Since Phoromatic went into public beta, we have continued to invest significant resources in enriching its capabilities, and of course the Phoronix Test Suite itself. These improvements range from Valentine's Day improvements to other features mentioned during our talk at this year's Southern California Linux Expo entitled The Five Stages of Benchmark Loss. As we alluded to last week, this month we have been working to push Phoromatic and Phoromatic Tracker to the next level and make it an even more innovative and rich platform for conducting automated tests in conjunction with the Phoronix Test Suite.

While we encourage you to experiment with Phoromatic to learn all of its abilities, some of the recent additions include the ability to generate composite graphs, the ability to narrow down the graphs that are shown, view real-time information about Phoromatic test systems, an RSS feed of new test result uploads, a feature-rich results table, an integrated system log viewer, and much more. The composite graphs show information like the geometric mean, harmonic mean, and aggregate sum for all test data on a given day. Rather than having to scroll through many (dozens in some instances like with our public trackers) you can simply look at a few graphs to look for any change in performance to determine whether to dig deeper and look at the individual test results for a given day / test run. With Phoromatic Tracker you can now also easily select what type of tests to show. If you just care about X.Org or the graphics performance, simply select that and you will only be exposed to that relevant data and nothing more. Below is an image of one of these result tables from the Phoromatic Kernel Tracker.

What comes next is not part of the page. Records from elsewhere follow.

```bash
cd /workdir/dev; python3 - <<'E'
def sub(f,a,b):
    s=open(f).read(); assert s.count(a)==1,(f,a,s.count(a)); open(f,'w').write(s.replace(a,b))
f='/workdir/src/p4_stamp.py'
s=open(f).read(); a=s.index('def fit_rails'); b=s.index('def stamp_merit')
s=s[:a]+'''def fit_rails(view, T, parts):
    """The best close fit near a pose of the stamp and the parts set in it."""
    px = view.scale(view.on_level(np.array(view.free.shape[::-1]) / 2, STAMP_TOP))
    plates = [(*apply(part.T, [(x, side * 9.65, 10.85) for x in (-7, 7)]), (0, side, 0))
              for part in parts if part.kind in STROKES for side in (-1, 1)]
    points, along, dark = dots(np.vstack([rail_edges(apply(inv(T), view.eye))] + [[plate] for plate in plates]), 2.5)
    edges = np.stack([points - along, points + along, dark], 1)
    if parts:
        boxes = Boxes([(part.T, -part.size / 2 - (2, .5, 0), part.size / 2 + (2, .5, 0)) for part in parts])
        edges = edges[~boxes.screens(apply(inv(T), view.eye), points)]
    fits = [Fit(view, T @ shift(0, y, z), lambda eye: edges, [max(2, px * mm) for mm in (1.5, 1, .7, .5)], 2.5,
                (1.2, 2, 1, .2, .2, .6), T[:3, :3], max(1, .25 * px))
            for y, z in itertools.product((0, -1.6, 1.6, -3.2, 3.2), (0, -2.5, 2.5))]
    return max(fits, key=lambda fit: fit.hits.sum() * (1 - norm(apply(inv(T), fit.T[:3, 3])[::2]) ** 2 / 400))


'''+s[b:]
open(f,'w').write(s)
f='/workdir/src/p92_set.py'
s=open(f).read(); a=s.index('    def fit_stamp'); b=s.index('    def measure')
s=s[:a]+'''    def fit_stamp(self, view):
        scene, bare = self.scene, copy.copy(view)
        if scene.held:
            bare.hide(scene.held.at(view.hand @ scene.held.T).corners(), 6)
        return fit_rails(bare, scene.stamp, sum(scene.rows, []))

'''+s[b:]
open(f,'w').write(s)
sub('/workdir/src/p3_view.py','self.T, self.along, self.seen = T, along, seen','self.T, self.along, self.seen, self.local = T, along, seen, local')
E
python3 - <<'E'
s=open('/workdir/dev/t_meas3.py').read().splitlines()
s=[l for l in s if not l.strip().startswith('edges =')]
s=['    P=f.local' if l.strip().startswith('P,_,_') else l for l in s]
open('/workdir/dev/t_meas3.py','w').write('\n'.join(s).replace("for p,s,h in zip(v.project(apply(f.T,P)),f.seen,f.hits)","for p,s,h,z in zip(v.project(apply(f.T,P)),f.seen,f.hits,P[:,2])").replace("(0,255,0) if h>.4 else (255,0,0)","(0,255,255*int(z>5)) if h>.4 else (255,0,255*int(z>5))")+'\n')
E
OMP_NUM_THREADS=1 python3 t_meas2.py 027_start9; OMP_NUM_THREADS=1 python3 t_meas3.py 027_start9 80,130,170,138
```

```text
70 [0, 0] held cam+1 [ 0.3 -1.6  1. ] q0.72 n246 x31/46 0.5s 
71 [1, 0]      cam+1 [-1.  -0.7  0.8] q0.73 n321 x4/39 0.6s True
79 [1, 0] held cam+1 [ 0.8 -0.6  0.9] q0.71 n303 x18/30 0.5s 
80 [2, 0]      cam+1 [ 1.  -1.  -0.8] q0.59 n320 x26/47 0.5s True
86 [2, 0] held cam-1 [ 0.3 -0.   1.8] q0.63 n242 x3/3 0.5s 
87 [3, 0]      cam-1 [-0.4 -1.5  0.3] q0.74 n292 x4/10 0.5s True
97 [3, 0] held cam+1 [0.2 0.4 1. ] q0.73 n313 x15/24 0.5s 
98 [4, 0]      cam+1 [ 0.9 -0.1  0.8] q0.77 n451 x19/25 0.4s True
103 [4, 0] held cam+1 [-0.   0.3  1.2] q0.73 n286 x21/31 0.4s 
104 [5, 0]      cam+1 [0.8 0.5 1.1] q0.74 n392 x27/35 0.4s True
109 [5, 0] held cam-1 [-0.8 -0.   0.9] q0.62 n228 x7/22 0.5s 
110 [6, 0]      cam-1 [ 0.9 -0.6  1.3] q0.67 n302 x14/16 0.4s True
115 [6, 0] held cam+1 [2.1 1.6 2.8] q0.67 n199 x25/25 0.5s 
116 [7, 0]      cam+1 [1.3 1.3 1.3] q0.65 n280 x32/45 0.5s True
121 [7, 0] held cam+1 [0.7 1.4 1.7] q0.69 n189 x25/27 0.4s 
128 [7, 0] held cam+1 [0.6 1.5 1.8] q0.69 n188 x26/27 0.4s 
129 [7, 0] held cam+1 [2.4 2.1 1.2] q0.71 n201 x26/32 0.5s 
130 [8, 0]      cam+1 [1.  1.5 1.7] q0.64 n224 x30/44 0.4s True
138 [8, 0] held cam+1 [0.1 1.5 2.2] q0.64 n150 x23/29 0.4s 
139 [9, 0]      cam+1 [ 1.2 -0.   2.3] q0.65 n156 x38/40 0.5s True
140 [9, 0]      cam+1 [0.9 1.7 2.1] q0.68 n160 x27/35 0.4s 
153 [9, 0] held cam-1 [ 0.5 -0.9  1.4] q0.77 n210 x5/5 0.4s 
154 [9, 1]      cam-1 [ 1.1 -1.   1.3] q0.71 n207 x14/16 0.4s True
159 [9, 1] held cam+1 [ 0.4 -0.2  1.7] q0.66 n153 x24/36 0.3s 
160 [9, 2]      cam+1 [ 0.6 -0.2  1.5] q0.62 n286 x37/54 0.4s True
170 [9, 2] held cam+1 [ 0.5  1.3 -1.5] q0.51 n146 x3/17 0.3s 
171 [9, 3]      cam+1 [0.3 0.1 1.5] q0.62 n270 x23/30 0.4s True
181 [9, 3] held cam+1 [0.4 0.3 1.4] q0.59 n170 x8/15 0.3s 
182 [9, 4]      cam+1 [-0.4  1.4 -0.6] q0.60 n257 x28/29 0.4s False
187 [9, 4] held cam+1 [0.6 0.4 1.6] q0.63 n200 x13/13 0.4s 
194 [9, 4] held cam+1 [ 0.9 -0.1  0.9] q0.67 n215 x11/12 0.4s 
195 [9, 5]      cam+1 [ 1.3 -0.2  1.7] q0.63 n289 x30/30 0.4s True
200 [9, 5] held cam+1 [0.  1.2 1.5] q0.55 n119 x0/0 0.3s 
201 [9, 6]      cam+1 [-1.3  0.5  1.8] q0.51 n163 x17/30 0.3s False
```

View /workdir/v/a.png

This table may overload you a bit with all of the information that is exposed as it is showing the Linux kernel test results on a daily basis going back 30 days for about 60 tests each day and with three systems. Of course, this is all configurable through the Phoromatic Tracker interface to view the data on select days or for specific systems. You can even view a table for all data, in which case it goes back to the start of December, if you so desire. This table is already quite rich as it shows of all of the data, but it also highlights the numbers it finds to be statistically important. With the kernel tests that are run everyday, when there is a change (whether it be positive or negative) it determines whether it is statistically significant in that it is greater than individual test's standard deviation on that given day for where tests are run multiple times (this is on top of the Phoronix Test Suite already doing its part to ensure statistical significance). If the change is found to be significant, the number is highlighted in red if it is a negative regression or blue if it is actually a performance boost. It really cannot get much easier for someone looking to analyze performance results!